The premise of foreign trade multiplier theory is that China has enough idle resources, and the domestic economy is in a state of insufficient employment balance. These basic premises exist in China. The existence of idle resources and underemployment provides the possibility and necessity for expanding exports.
By expanding export demand, the idleness of domestic labor and other resources can be effectively solved, and the continuous expansion of export demand will not compete with domestic industries for resources. On this premise, China's foreign trade has played a positive role in economic growth and employment.

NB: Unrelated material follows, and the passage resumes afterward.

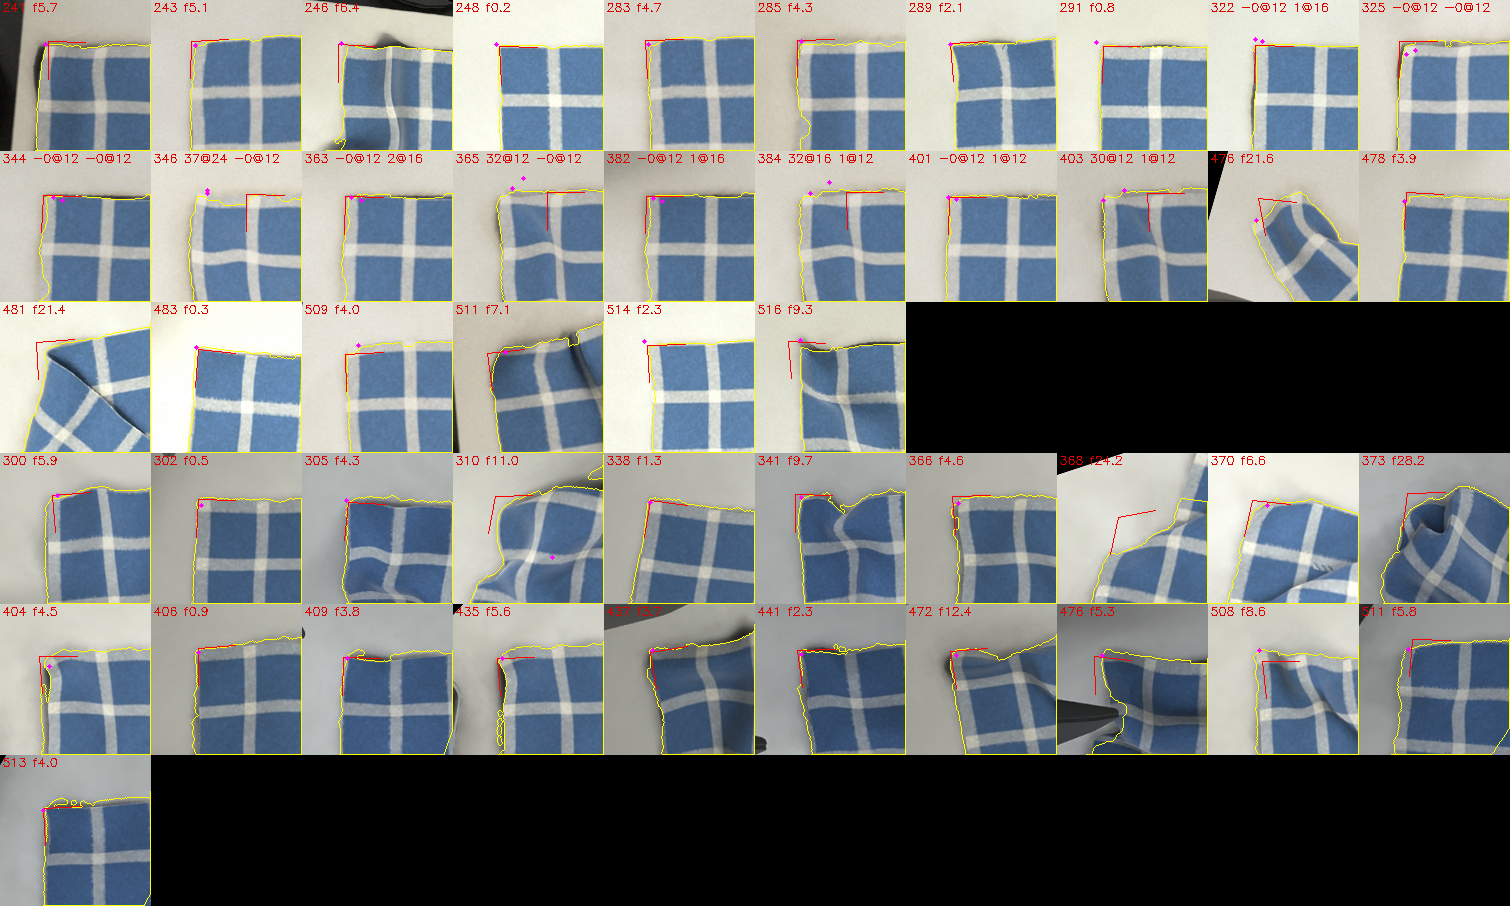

The promotion of China's foreign trade to economic growth is also manifested in the fact that trade expansion has broken through the constraint of economic growth on factor input. From the perspective of investment, long-term economic growth depends on the improvement of savings rate and investment rate and the continuous progress of technology. For developing countries, if many technologically advanced machinery and equipment and key investors need to rely on imports, foreign exchange will become an important factor restricting economic development. According to the "two-gap model" of Chenery and Strout, there are investment and savings gaps and foreign exchange gaps in the economic development of developing countries, and China is no exception. Since the reform and opening up, China has obtained a large amount of foreign exchange by encouraging a large number of exports and imports of necessary technical equipment, thus promoting industrial upgrading and economic growth. From this perspective, the contribution of China's foreign trade to economic growth.
The dedication is enormous.
However, China's foreign trade multiplier is small, and overall, the effect of foreign trade on economic growth is limited, which has many reasons.
First of all, the theory of foreign trade multiplier is applicable to countries with perfect market mechanism. Only by giving full play to the market mechanism can foreign trade export have a chain effect on domestic industries, and the virtuous circle of export sector income expansion → consumption expansion → production income expansion of other departments → further consumption expansion → national income doubling can play a role. China has been in a state of planned system for a long time, and only since 1994 did China gradually transition to a socialist market economy system. The lack of a market mechanism in which foreign trade plays a role greatly limits the promotion of foreign trade exports to the national economy.
Secondly, a reasonable national economic structure is a necessary condition for export growth to constitute the driving force of economic development. China's long-term dual economic structure has caused an excessive tilt in resource allocation. The use of resources in some export sectors is at the expense of production in other domestic sectors, cutting off all necessary economic and technological channels for export growth to transmit power to the economy, and the traction of export growth is extremely limited. The recent economic turmoil in some Southeast Asian countries also shows from one aspect that whether foreign trade can make a beneficial contribution to the national economy is directly related to the domestic economic and trade restructuring ability.
Third, the promotion of export to economic growth depends on the nature of the production function of export products and the degree of correlation between the production department of export products and other sectors of the domestic economy in production, technology and market exchange. China's comparative advantage in the world mainly lies in its abundant labor resources. Although the country has been committed to promoting the export of capital and technology-intensive products, so far, the export products are mainly labor-intensive products. These products are low in technology, and other departments are processing trade products in export.
In recent years, the export volume of China's processing trade has reached more than 50% of the total export volume. Processing trade exports only charge workers' fees, and the added value is not high. Although this is also an organic part of GDP, China's processing trade mainly uses imported inputs for processing and then exports, which has little correlation with other domestic industries, so it is difficult to make great contributions to economic development through multiplier effect.
Finally, the proportion of China's net exports to GDP is very small, and the contribution of net exports to GDP is relatively small. As can be seen from Table 3, the proportion of China's net exports of goods and services to GDP is very low, with the highest value not exceeding 4%, which makes the contribution of net exports to GDP very small, as shown in Table 4. The data in Table 4 reflects the proportion of consumption, investment and net export increment in the GDP increment of that year. Obviously, the contribution of net exports to GDP is far less than consumption and investment, and China's economic growth mainly depends on the stimulation of consumption and investment demand.